Her task force is trying to come up with a way to set different house-size limits for lots that are 10,000, 20,000, 30,000, and 40,000 square feet.
“We do need guardrails,” said Nee, adding that the real estate market encourages construction of larger homes. Eastham’s housing stock is old, and redevelopment is inevitable, she said. “What is the sweet spot?” Nee asked.
Nee said she is hoping the task force will have all the data it needs by the end of January to enable it to get an article ready for the May 6 annual town meeting. If not, no size-limit bylaw will go on the books in 2023.
The Thumpertown Road application raises another issue: How can towns be sure that ADUs will really be year-round rentals? What if a property owner builds an ADU and then stops renting it year-round?
Eastham requires annual rental inspections, so town officials would theoretically know. In such a case, the homeowner would have to remove the kitchen from the rental unit, said Town Planner Paul Lagg. And if the cottage is bigger than what zoning allows for a guest house or artist studio — and the one proposed on Thumpertown Road is — the homeowner would need a variance from the zoning board of appeals or face fines, Lagg said.

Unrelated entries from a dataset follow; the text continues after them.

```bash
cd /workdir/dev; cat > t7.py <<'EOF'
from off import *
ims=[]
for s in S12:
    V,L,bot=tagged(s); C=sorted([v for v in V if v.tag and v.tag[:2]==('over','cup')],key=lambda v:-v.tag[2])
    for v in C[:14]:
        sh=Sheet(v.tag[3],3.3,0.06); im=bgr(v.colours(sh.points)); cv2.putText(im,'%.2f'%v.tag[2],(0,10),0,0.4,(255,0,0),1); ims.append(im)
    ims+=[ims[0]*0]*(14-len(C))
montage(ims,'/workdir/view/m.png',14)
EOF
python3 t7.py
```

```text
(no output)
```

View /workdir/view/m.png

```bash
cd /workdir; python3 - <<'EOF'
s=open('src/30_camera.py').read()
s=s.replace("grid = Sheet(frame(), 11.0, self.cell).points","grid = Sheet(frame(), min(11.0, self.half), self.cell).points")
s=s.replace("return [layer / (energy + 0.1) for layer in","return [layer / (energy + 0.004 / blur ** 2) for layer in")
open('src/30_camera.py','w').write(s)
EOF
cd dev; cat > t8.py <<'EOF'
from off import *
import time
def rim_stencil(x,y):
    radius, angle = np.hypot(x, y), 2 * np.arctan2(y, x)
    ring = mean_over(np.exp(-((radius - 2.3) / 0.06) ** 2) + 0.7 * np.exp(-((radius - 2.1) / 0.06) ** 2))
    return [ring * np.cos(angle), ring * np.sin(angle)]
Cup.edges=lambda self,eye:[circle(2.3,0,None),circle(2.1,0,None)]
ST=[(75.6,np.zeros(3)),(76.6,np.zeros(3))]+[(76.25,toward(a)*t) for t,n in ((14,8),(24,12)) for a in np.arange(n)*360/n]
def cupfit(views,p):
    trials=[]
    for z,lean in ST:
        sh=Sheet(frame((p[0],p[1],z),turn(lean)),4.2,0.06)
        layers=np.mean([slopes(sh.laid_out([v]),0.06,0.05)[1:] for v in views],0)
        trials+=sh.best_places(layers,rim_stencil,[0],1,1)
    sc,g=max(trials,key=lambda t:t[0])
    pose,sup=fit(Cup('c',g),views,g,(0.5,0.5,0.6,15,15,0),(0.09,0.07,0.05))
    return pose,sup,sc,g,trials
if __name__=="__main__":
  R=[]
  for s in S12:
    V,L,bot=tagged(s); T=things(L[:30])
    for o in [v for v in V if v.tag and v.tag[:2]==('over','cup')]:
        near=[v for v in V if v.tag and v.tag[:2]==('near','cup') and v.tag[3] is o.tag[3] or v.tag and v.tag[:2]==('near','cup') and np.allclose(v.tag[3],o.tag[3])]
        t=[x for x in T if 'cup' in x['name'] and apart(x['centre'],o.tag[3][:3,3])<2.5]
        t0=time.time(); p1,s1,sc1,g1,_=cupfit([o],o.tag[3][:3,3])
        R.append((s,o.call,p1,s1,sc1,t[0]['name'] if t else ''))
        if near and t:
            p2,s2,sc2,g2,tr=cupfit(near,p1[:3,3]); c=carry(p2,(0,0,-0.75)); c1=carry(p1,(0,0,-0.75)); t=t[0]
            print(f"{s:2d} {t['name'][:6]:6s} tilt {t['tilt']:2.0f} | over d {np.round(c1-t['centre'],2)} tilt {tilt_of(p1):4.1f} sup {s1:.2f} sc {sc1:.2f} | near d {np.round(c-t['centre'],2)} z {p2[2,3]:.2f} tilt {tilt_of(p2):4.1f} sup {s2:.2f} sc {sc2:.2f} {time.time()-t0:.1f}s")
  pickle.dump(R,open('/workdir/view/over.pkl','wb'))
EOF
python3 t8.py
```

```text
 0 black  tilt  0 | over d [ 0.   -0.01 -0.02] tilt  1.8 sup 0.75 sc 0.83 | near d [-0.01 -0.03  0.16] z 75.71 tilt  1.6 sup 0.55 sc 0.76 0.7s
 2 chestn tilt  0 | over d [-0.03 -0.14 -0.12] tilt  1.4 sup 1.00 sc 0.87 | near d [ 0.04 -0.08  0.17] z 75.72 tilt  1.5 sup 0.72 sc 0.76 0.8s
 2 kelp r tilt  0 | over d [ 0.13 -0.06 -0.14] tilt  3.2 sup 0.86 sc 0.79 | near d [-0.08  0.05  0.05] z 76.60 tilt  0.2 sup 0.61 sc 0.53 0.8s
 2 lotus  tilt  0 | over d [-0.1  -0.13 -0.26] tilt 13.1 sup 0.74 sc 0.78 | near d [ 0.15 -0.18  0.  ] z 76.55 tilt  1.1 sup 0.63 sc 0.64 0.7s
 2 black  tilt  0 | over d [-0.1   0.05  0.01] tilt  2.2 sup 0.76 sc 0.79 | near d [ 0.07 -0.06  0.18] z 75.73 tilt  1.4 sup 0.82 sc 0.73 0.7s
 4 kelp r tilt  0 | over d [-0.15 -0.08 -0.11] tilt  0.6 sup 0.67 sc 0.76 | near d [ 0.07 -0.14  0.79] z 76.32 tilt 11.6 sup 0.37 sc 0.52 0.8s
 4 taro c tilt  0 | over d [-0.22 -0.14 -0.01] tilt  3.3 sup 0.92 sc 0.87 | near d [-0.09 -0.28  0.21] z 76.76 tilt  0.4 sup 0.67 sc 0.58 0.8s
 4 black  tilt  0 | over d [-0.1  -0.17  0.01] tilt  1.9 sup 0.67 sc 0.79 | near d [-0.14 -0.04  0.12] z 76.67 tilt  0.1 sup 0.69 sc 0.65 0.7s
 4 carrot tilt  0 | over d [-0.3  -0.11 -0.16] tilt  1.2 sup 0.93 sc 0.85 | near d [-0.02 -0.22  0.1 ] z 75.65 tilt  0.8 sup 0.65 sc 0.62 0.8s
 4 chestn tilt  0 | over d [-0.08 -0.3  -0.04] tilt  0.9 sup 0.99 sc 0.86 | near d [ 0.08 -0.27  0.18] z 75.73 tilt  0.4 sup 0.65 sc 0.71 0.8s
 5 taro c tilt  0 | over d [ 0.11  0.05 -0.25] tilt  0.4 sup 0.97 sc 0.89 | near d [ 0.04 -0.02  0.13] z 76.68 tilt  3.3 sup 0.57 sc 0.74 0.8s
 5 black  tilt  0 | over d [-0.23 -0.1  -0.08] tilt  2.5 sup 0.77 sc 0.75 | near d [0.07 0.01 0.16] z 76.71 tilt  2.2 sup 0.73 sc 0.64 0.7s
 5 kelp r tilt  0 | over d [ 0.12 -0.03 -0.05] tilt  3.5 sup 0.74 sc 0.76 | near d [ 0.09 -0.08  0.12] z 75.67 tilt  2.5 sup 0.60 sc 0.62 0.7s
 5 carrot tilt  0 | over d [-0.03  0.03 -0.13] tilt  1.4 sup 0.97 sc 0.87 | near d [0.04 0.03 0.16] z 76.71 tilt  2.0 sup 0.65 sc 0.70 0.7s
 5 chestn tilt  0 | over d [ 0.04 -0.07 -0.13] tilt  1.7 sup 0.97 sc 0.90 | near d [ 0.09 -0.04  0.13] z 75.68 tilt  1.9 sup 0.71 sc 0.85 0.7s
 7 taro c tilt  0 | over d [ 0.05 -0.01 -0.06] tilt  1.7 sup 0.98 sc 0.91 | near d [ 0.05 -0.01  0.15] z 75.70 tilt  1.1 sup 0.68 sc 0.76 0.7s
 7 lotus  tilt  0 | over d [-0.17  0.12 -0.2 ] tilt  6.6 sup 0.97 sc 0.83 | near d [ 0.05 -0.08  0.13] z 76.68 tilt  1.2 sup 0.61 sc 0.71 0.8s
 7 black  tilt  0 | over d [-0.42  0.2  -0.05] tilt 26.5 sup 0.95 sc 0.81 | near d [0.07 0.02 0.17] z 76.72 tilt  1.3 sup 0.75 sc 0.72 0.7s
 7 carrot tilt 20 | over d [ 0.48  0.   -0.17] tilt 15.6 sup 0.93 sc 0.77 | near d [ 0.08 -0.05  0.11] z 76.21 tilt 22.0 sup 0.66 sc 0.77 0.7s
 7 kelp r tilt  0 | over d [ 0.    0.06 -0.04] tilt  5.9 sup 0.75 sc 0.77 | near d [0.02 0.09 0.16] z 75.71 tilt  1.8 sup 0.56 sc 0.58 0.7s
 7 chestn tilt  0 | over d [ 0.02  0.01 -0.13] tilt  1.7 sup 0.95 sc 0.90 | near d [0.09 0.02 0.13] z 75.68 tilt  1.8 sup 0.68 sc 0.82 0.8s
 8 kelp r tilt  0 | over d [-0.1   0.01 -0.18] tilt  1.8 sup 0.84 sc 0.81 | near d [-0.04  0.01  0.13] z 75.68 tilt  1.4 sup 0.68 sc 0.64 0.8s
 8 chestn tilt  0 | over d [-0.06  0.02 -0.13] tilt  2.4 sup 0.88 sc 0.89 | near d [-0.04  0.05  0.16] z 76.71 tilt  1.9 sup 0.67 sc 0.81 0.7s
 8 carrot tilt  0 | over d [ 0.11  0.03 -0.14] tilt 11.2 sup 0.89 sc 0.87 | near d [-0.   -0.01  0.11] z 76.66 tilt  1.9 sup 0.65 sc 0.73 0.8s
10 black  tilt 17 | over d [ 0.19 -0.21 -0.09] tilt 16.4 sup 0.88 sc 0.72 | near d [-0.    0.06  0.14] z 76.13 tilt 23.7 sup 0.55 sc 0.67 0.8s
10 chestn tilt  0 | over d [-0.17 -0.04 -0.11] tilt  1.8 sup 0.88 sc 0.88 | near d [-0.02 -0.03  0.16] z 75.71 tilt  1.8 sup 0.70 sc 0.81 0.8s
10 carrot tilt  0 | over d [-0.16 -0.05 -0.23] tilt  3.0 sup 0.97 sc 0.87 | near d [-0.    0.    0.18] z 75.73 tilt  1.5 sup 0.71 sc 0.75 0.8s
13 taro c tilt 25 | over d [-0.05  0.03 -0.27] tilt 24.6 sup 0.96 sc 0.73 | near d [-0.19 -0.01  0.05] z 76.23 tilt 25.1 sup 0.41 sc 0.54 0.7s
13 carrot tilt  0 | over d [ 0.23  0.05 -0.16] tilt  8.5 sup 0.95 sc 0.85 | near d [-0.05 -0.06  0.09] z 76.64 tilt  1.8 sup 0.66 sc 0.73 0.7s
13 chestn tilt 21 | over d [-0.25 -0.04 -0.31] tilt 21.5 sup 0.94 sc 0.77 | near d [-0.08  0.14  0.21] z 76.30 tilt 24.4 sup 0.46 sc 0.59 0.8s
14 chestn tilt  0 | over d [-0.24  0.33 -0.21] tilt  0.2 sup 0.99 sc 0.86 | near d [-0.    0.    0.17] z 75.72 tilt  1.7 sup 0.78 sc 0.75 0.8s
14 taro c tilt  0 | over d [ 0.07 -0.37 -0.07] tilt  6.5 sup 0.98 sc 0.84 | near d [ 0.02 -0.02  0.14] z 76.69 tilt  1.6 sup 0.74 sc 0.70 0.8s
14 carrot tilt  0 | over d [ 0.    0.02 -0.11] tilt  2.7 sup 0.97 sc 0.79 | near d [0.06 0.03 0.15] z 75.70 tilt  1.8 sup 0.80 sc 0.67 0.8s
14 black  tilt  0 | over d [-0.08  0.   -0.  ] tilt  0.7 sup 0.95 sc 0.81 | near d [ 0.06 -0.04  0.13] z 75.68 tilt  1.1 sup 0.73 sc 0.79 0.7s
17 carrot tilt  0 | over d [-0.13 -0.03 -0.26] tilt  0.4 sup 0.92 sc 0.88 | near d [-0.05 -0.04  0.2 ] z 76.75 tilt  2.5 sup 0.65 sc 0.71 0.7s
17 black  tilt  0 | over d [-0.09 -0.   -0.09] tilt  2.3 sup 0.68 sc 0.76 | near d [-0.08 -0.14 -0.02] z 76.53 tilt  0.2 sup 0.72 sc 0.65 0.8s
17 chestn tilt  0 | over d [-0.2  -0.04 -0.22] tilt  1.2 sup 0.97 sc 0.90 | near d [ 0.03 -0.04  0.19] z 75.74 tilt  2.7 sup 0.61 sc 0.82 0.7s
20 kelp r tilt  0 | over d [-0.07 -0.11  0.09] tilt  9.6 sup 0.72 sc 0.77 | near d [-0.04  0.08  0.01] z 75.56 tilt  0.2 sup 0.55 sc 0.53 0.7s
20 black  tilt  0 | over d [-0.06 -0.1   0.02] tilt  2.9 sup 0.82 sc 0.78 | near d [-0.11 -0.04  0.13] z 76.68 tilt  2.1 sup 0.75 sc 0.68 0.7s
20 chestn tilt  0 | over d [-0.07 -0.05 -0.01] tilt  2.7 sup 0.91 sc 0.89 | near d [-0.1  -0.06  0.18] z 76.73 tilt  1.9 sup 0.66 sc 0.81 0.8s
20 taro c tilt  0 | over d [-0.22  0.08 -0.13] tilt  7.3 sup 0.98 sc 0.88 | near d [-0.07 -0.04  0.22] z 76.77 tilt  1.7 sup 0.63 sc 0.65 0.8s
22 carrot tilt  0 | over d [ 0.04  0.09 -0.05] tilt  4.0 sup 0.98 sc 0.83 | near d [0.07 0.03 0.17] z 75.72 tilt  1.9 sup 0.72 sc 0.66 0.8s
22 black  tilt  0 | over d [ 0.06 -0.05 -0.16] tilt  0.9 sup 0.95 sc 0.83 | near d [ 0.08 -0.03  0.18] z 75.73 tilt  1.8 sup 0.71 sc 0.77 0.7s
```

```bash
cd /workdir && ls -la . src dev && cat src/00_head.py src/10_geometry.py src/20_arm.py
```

Eastham’s ADU bylaw was adopted in 2019. Currently, 11 ADUs have been permitted, and Lagg said no violations of the bylaw have occurred. But the neighbors on Thumpertown Road are concerned about that possibility.
In a letter to the planning board, Kathleen and Marc Bussiere of 65 Thumpertown Road stated that, with the office space, a bonus room, and the cottage, the Sprouls could potentially rent 85 Thumpertown Road as a six-bedroom property.
“This project could be the green light to irrevocably changing the neighborhood,” their letter stated.
The planning board will continue reviewing the Sproul application in January.